Le seul petit bémol que j’émettrais sur ce roman est que je m’attendais à une fin un peu plus spectaculaire. Mais, définitivement, Fiona Barton est une écrivaine à suivre.

 

 

 

« Révélée » de Renee Knight paru chez 10/18 en avril 2016

Synopsis

« Toute ressemblance avec des personnages existant ou ayant existé n’est certainement pas fortuite… Le livre a simplement été déposé dans sa boïte aux lettres. Sans cachet de la poste, sans aucun message. Depuis qu’elle l’a commencé, Catherine ne dort plus. C’est sa vie qu’elle lit, révélée sur le papier par un inconnu. Un certain E. J. Preston qui sait tout d’elle. Même son secret le mieux enfoui… « 

Premier roman de l’autrice, la quatrième de couverture m’a tentée dans ma librairie de quartier. Un thriller psychologique avec un bouquin qui dévoile les plus noirs secrets d’une quidam ? Tout ça me semble fort tentant ! Malheureusement, mes attentes auront été largement déçues…

 
Catherine s’aperçoit un jour qu’un livre qu’elle ne se rappelle pas avoir acheté ou emprunté est posé sur sa table de nuit.
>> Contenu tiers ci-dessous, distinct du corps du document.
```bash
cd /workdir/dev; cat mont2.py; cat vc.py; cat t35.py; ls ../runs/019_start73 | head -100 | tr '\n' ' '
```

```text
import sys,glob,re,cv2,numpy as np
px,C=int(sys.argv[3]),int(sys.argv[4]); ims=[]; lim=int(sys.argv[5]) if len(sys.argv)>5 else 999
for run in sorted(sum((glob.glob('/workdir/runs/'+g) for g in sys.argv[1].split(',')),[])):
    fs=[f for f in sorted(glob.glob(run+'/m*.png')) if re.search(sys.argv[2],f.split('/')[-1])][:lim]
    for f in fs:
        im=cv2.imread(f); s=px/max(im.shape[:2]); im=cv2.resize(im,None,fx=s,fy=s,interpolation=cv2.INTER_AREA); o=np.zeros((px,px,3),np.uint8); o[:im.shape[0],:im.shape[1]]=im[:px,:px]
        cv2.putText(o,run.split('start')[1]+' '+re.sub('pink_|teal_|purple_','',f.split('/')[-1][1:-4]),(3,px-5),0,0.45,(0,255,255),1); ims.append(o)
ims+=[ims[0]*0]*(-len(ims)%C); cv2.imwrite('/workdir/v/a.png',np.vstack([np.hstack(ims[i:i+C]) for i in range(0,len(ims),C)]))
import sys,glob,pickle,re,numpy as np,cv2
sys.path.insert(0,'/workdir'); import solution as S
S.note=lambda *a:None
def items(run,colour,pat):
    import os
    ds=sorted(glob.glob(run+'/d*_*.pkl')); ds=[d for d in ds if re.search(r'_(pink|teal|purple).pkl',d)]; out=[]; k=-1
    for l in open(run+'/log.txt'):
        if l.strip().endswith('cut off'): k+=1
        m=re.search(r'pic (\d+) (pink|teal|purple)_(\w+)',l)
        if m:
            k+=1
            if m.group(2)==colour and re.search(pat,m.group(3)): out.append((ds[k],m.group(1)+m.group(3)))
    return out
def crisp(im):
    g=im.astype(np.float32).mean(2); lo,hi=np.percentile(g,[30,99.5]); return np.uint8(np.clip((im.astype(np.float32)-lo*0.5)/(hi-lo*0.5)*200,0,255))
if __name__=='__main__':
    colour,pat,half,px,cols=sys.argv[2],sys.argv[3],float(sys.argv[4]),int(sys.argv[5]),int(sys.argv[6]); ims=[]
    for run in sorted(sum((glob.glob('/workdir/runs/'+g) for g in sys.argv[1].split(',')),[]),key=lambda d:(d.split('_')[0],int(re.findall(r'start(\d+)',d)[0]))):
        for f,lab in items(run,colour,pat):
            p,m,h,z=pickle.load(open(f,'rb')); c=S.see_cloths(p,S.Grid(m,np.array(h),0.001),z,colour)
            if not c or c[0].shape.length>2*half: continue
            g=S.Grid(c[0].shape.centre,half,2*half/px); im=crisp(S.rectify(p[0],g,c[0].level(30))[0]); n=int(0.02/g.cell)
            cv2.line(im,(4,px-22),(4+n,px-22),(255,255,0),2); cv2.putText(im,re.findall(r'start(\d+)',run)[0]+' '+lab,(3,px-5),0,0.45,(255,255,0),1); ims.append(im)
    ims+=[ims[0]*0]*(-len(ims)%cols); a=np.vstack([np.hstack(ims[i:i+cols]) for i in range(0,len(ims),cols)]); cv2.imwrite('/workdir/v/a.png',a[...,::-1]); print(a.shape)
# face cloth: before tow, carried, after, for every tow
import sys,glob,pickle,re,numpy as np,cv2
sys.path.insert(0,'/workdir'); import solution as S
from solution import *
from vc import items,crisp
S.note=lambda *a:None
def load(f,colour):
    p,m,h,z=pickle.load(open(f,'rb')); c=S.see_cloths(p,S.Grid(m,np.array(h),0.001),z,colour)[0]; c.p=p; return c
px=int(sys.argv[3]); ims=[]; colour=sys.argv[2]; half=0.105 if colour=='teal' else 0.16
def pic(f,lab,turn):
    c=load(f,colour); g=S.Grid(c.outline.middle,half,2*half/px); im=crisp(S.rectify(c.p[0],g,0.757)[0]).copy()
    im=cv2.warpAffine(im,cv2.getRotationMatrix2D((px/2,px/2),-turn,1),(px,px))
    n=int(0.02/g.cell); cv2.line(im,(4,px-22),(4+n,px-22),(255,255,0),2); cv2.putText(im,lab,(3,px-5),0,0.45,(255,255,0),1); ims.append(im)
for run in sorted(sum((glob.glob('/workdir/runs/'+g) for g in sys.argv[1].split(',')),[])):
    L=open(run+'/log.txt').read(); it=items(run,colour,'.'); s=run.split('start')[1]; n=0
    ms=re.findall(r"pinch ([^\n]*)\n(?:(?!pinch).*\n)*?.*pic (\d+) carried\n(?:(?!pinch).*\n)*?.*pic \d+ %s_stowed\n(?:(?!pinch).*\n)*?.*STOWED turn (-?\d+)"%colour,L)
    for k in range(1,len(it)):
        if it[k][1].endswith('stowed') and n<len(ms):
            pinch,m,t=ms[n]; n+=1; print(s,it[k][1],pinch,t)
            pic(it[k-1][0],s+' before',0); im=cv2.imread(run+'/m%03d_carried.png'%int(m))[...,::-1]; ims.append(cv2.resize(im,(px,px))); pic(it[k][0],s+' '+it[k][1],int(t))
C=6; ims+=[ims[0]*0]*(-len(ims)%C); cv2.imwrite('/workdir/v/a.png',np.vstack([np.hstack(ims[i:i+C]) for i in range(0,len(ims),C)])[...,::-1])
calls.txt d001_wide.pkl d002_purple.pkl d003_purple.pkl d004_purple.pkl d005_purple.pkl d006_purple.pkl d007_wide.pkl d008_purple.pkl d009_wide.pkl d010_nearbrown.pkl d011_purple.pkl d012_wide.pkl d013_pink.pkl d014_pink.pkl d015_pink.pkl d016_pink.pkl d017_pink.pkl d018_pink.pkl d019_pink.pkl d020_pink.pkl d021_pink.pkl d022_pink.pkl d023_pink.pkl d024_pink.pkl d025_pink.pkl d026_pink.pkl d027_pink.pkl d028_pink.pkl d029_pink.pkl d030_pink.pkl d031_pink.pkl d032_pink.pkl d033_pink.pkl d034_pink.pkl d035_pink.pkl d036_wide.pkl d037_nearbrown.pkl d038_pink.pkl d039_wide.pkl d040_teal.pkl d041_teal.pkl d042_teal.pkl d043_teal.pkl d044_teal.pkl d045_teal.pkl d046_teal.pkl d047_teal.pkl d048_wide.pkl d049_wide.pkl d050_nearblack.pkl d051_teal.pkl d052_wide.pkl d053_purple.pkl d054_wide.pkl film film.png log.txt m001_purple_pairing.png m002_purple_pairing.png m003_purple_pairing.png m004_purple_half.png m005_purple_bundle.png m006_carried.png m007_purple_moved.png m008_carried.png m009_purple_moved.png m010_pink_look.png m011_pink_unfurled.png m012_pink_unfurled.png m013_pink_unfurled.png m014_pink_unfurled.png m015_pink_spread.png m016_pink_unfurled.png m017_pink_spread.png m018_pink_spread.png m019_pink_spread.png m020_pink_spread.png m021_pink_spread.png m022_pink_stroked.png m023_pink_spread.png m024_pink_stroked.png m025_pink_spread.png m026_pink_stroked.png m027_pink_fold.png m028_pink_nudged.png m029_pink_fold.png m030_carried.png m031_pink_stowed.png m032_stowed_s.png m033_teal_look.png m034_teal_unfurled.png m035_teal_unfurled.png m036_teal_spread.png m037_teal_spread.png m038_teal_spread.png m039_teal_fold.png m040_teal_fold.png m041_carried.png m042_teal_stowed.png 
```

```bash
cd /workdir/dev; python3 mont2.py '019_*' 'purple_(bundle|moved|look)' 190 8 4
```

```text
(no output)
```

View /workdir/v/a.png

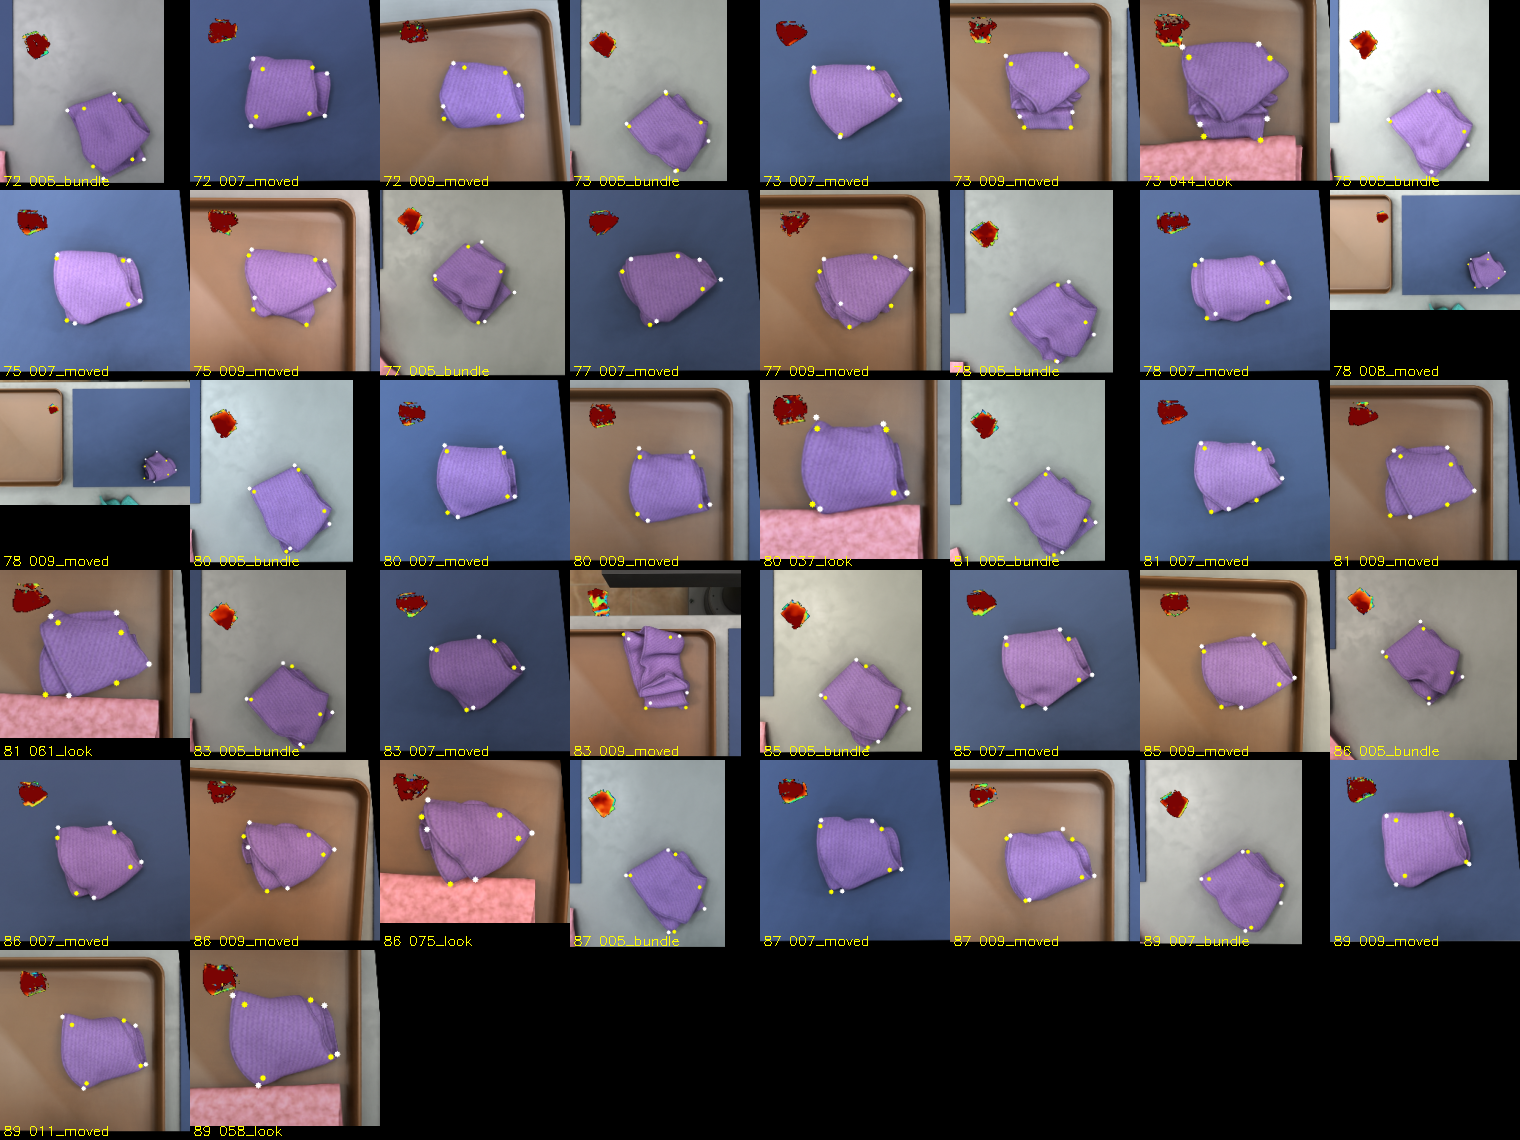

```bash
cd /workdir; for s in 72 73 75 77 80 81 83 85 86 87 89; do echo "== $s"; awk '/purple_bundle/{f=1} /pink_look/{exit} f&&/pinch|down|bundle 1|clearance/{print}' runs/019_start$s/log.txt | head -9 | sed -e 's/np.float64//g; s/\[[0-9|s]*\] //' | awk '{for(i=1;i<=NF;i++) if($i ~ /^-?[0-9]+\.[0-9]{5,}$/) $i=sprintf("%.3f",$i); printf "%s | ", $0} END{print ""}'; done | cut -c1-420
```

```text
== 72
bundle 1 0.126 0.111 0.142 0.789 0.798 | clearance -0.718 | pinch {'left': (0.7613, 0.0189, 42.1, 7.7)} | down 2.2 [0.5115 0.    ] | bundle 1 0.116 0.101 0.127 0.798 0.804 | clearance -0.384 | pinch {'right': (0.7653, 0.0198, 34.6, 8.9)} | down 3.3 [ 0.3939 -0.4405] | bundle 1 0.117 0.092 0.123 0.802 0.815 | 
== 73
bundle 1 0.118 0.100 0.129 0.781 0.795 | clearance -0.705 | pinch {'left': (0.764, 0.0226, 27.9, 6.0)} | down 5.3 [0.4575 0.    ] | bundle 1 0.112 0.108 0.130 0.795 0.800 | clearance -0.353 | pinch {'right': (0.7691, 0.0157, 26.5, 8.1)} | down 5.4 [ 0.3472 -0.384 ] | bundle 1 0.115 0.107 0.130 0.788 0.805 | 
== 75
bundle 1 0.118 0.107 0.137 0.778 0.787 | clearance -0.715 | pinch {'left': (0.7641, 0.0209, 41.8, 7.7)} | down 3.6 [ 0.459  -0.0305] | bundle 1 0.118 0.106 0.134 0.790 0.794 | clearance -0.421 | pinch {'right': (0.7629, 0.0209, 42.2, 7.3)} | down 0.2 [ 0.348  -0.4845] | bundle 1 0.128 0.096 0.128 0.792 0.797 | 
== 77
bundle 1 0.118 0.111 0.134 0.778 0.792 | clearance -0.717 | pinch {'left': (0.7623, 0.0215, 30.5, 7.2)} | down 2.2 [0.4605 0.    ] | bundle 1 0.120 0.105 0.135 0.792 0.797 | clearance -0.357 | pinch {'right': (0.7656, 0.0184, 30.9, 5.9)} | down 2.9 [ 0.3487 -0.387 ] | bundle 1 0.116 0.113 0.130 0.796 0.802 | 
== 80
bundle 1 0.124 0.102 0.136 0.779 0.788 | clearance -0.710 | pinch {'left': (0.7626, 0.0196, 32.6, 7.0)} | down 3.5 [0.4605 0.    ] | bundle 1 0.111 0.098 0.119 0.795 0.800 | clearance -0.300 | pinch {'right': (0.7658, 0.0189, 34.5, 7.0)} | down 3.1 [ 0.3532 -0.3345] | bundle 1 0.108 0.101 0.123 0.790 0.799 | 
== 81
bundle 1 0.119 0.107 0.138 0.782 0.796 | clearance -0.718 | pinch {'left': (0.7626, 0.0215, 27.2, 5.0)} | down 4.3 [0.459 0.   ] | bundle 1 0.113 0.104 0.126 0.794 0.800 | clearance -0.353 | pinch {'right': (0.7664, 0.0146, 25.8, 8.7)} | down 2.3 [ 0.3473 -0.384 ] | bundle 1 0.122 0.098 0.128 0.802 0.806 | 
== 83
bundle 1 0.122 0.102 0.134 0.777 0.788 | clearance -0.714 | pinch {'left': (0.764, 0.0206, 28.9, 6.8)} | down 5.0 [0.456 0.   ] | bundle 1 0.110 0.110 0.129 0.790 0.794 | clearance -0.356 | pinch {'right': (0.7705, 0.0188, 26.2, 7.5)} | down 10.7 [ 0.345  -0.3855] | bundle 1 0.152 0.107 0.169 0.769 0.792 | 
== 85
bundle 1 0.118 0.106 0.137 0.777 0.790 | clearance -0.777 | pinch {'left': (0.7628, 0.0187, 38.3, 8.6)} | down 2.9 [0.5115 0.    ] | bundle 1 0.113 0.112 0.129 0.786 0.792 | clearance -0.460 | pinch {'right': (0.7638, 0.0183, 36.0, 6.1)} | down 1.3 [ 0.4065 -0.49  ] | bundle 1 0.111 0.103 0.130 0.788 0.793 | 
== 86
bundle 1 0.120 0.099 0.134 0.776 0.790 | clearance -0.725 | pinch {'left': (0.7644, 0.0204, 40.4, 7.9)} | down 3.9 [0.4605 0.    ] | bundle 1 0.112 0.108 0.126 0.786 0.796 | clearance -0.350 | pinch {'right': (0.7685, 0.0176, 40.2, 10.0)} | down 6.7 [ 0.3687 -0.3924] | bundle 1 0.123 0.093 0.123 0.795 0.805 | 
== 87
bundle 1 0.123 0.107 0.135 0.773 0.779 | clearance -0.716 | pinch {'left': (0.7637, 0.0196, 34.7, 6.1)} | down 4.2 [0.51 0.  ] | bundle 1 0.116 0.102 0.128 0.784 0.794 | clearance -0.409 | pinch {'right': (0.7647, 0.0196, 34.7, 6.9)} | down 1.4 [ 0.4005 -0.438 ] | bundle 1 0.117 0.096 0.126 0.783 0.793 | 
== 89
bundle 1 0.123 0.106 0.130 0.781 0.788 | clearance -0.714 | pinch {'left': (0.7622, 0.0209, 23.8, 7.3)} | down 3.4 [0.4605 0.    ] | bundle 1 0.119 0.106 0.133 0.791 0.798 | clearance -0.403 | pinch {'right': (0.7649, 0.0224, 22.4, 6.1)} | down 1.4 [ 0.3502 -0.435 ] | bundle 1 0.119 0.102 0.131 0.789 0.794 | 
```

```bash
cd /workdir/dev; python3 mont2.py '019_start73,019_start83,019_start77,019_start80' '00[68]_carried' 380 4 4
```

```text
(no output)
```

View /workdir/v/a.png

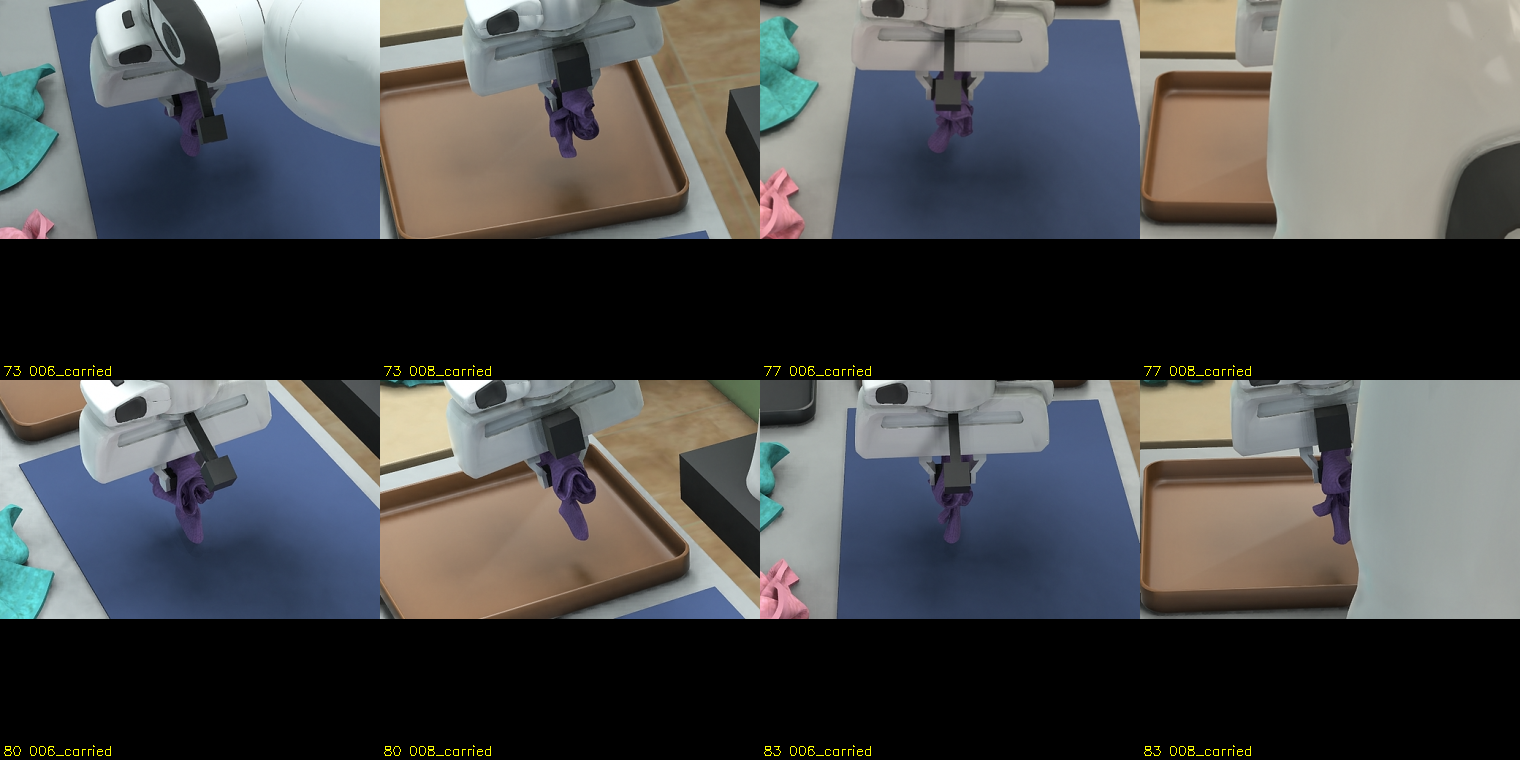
Curieuse, elle le lit, et découvre que l’héroïne partage de nombreux points communs avec elle, notamment un lourd secret qu’elle a gardé pour elle durant 20 ans. Son mari et son fils en reçoivent également un exemplaire, et l’étau se resserre autour de Catherine et de ce secret qu’elle ne veut absolument pas révéler… L’alternance du passé et du présent est bien rendu, ainsi que la narration alternée de deux personnages.

 
Mais bon sang, que c’est lent ! Que c’est redondant ! J’ai vraiment hésité à arrêter ma lecture, mais je me disais que, peut-être, le twist final serait l’apothéose de cette lecture poussive. Il y a bien un twist, mais rien de transcendant…

 
Un roman qui semblait prometteur mais qui m’a déçu et ennuyé.